On April 8, 2022, I had surgery to remove a tumor from the right occipital lobe of my brain, diagnosed as a grade-four glioblastoma. The median life expectancy for patients like me, my surgeon and neuro-oncologist told me only after asking if this was information I wanted to know, is fourteen to twenty-two months. Hands in my lap in the doctor’s office, I counted on my fingers: I have until sometime between May 2023 and January 2024.
Now, I do not want to focus on what is going on inside my head—literally or figuratively. But I need to walk. Only these days I concentrate on seeing outside of myself as if this will help make sense of what is happening to me. How do I fit into this world around me? Is there any purpose to this life that I am moving through suddenly, much too quickly? Around a bend and further up the logging road, a path leads off into the woods. I take this and eventually emerge onto a wide overlook with the Colorado mountains, capped in early snow, sweeping out before me.
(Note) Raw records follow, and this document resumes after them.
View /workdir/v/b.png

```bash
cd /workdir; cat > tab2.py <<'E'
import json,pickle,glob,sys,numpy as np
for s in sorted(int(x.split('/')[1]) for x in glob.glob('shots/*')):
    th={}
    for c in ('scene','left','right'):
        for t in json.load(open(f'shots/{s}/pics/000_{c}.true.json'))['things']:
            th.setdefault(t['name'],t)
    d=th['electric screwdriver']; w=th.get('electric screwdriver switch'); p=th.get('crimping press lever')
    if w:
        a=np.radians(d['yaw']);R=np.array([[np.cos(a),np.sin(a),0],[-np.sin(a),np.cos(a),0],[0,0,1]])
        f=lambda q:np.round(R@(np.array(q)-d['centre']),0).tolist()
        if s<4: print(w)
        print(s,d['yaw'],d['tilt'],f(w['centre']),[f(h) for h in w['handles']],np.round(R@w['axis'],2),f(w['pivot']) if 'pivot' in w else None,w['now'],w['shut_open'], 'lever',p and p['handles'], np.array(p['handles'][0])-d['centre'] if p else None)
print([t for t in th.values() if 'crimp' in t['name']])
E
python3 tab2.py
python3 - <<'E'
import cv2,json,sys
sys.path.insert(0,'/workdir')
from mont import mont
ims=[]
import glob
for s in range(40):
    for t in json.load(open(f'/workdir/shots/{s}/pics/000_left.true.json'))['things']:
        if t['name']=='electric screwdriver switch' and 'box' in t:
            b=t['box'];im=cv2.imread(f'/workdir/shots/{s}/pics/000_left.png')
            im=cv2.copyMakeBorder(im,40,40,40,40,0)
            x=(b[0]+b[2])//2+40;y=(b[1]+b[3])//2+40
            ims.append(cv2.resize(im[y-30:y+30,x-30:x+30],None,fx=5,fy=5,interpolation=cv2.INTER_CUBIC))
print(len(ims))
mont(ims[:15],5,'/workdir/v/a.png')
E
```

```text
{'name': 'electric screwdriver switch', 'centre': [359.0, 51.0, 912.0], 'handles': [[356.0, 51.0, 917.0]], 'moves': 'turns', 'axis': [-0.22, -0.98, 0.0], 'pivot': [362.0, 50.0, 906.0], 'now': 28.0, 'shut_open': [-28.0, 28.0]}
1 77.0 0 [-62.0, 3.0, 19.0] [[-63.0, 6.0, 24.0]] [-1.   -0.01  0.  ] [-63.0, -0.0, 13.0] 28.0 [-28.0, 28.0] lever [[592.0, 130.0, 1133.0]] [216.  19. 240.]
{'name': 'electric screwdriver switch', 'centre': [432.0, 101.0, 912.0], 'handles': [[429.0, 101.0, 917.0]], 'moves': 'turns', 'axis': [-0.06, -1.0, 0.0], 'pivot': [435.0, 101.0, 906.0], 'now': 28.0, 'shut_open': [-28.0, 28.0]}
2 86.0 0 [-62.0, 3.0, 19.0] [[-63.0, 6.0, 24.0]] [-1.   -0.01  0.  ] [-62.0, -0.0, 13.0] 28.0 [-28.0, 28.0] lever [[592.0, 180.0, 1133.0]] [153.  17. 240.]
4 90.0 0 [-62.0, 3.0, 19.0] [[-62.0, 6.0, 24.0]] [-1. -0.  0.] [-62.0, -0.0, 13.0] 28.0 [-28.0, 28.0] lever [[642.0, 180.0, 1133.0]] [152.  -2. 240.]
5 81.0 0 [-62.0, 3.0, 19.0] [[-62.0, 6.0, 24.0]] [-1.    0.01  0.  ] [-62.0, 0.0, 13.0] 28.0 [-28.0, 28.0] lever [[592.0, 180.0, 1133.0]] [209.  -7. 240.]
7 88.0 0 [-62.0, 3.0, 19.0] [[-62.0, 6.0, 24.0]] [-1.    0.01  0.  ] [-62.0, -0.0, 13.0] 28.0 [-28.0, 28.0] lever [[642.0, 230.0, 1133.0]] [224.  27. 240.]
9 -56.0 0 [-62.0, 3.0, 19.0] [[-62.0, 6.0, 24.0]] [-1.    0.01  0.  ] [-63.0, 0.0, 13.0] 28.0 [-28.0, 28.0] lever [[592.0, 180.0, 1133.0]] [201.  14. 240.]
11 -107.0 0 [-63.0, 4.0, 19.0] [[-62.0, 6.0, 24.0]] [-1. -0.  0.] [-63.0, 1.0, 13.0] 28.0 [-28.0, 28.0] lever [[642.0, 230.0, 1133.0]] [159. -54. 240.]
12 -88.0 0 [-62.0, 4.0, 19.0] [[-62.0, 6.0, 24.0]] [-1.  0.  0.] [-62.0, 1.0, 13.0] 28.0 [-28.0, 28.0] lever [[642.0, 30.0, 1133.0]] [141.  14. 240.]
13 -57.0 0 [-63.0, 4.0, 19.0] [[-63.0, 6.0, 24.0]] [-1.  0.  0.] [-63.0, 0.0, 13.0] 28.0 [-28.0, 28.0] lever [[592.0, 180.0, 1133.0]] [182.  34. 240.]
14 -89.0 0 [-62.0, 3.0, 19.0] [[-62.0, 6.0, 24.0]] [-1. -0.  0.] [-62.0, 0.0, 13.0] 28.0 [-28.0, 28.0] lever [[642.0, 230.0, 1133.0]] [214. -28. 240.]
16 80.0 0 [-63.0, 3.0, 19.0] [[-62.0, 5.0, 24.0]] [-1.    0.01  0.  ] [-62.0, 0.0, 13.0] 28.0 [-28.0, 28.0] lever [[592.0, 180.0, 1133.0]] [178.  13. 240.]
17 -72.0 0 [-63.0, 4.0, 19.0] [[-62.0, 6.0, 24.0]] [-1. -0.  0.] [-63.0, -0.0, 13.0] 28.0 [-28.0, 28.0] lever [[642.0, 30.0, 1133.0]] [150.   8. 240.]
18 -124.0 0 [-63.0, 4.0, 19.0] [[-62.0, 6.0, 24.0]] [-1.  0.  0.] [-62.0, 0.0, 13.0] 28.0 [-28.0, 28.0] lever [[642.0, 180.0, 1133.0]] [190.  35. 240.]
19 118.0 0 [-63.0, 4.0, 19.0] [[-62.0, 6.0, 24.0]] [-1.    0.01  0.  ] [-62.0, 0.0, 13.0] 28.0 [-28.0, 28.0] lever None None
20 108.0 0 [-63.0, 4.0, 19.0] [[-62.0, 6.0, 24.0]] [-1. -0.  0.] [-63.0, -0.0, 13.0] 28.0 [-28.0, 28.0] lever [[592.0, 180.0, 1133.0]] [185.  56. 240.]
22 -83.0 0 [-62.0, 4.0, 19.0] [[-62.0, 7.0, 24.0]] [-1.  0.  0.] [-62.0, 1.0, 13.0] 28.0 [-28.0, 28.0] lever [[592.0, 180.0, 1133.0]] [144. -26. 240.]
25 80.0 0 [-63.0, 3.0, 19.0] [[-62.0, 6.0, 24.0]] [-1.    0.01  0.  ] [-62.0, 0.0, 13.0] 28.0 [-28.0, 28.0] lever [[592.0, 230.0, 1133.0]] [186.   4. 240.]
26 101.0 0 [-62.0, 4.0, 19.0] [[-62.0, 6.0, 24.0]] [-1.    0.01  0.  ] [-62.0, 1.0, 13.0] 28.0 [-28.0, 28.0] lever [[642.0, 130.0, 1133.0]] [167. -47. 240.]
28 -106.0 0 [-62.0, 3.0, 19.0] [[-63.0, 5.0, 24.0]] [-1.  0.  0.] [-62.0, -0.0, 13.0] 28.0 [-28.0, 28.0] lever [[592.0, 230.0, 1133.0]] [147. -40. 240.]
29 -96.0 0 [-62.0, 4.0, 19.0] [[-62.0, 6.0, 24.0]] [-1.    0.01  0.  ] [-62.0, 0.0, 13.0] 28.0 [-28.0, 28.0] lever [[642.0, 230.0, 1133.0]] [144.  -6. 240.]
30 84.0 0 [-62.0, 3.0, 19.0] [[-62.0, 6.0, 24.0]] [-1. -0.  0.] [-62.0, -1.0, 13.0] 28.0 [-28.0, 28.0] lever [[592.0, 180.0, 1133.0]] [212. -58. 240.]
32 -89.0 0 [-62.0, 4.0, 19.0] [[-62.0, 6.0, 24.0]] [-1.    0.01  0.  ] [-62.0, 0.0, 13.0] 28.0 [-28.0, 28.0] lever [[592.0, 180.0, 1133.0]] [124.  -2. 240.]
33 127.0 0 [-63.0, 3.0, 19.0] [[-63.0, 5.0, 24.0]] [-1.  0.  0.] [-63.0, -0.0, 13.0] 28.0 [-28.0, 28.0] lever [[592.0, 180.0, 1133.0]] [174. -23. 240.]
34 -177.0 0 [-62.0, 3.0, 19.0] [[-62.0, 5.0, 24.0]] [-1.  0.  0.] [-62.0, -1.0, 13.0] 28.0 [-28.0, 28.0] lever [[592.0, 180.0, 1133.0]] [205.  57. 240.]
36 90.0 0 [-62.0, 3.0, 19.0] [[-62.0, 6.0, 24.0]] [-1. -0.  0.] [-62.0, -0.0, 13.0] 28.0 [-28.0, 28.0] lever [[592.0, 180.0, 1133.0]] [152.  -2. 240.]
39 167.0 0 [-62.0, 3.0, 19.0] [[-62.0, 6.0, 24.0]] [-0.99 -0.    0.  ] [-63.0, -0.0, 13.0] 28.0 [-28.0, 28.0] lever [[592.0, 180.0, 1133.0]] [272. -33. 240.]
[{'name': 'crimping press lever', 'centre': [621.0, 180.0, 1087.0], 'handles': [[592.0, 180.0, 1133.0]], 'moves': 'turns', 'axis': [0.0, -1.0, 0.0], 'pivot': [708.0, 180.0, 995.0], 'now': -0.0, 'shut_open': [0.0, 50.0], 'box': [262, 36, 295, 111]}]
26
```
Maybe I am hoping for a broader view, a sense of perspective, and yet right now, I look around and struggle to see where my place is, or has ever been for that matter.
As I begin down the switchback trail, wary of ice under last night’s snow, my mind backslides into fear-filled chatter. Then, a sound overhead catches my attention, stops me. I can’t quite place the noise but know it is from some kind of bird. It is a great “klack-klack-klack” mixed with a loud screeching.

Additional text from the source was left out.